Department of Radiation Oncology, Columbia University, New York, NY, USA.
Med Phys. 2012 Apr;39(4):1696-703. doi: 10.1118/1.3691174.
Phase-based and amplitude-based sorting techniques are commonly used in four-dimensional CT (4DCT) reconstruction. However, effect of these sorting techniques on 4D dose calculation has not been explored. In this study, the authors investigated a candidate 4DCT sorting technique by comparing its 4D dose calculation accuracy with that for phase-based and amplitude-based sorting techniques.
An optimization model was formed using organ motion probability density function (PDF) in the 4D dose convolution.

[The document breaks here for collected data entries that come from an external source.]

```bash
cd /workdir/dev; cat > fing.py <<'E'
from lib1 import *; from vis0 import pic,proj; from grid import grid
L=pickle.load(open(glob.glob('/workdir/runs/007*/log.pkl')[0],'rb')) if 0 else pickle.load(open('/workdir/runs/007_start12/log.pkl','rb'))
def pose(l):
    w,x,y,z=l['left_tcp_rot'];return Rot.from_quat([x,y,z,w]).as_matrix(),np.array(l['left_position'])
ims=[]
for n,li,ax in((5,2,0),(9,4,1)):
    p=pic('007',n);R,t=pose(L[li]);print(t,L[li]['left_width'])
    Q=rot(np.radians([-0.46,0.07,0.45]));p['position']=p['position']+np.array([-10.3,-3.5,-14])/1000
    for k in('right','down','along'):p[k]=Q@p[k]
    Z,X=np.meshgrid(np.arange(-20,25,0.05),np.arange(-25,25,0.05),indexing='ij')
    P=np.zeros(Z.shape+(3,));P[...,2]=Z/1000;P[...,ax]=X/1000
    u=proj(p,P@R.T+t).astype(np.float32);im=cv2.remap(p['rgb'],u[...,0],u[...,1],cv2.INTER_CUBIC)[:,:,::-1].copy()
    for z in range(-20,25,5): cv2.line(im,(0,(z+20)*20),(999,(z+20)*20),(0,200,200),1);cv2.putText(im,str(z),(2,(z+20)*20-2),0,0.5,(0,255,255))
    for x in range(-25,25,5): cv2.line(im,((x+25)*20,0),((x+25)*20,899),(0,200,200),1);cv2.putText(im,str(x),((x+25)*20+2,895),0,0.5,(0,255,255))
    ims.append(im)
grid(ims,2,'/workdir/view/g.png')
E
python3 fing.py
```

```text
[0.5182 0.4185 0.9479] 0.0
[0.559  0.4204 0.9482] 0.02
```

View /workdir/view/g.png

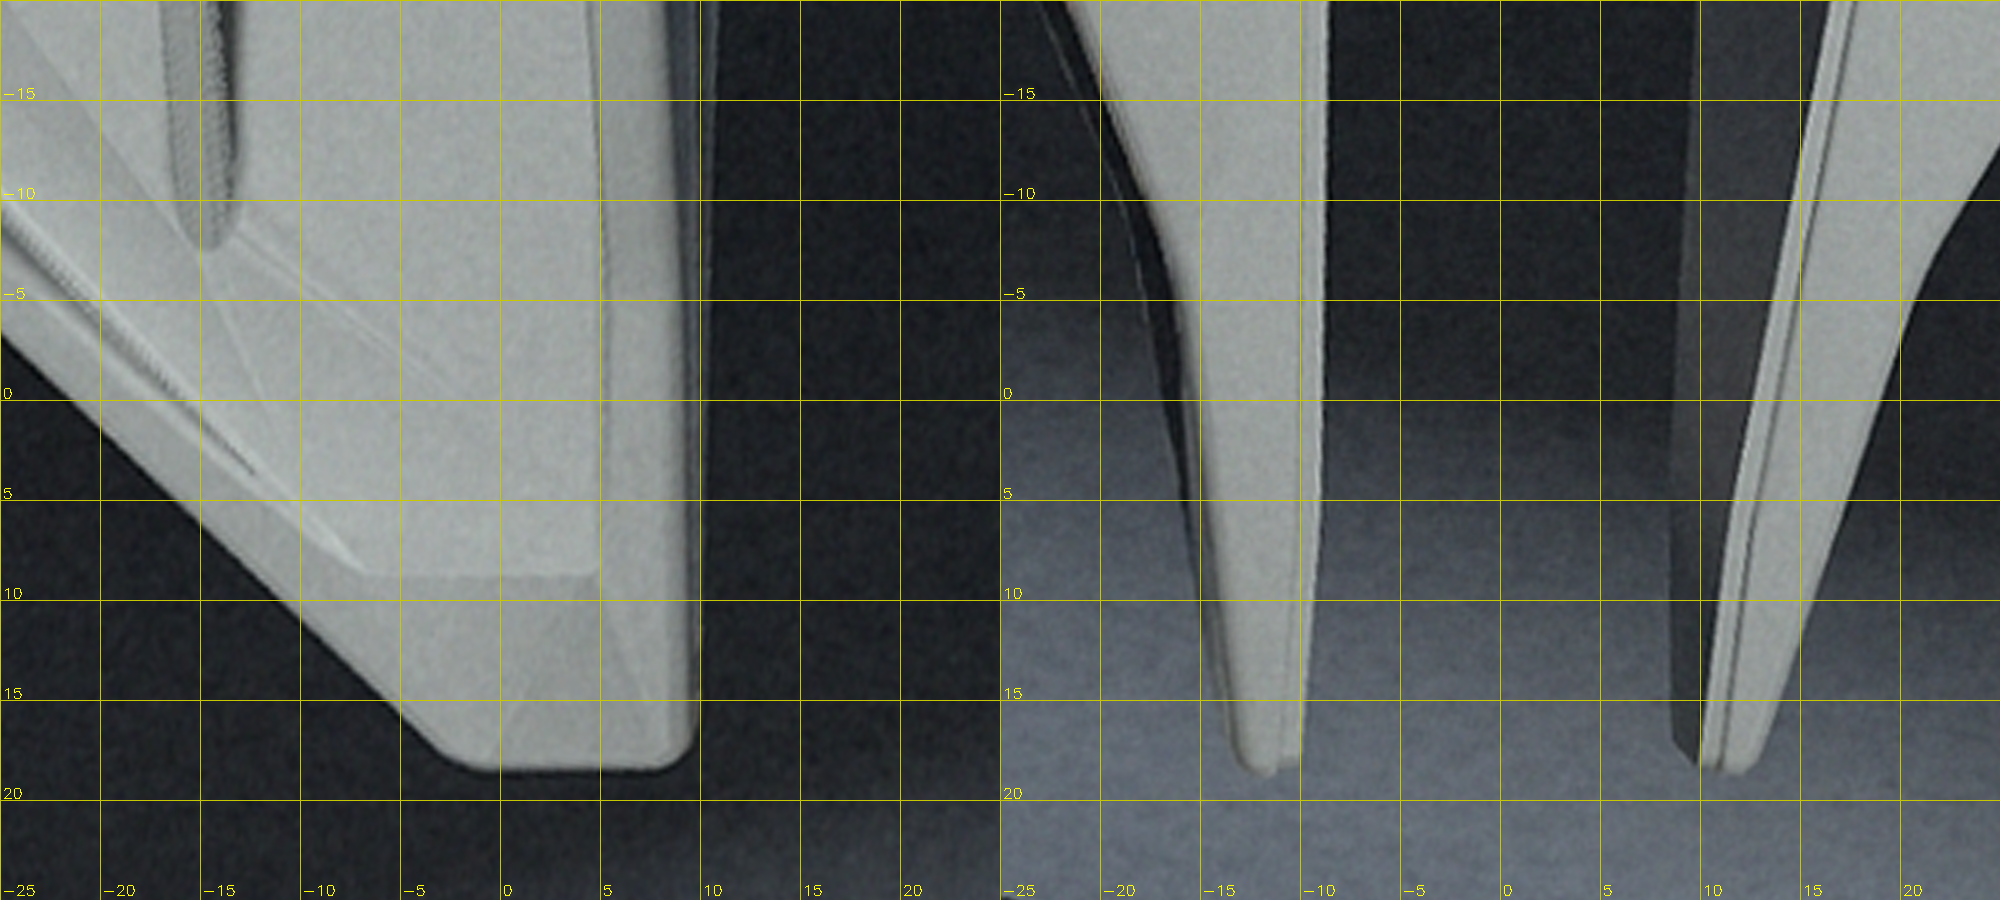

The objective function for optimization was defined as the maximum difference between the expected 4D dose in organ of interest and the 4D dose calculated using a 4DCT sorted by a candidate sampling method. Sorting samples, as optimization variables, were selected on the respiratory motion PDF assessed during the CT scanning. Breathing curves obtained from patients' 4DCT scanning, as well as 3D dose distribution from treatment planning, were used in the study. Given the objective function, a residual error analysis was performed, and k-means clustering was found to be an effective sampling scheme to improve the 4D dose calculation accuracy and independent with the patient-specific dose distribution.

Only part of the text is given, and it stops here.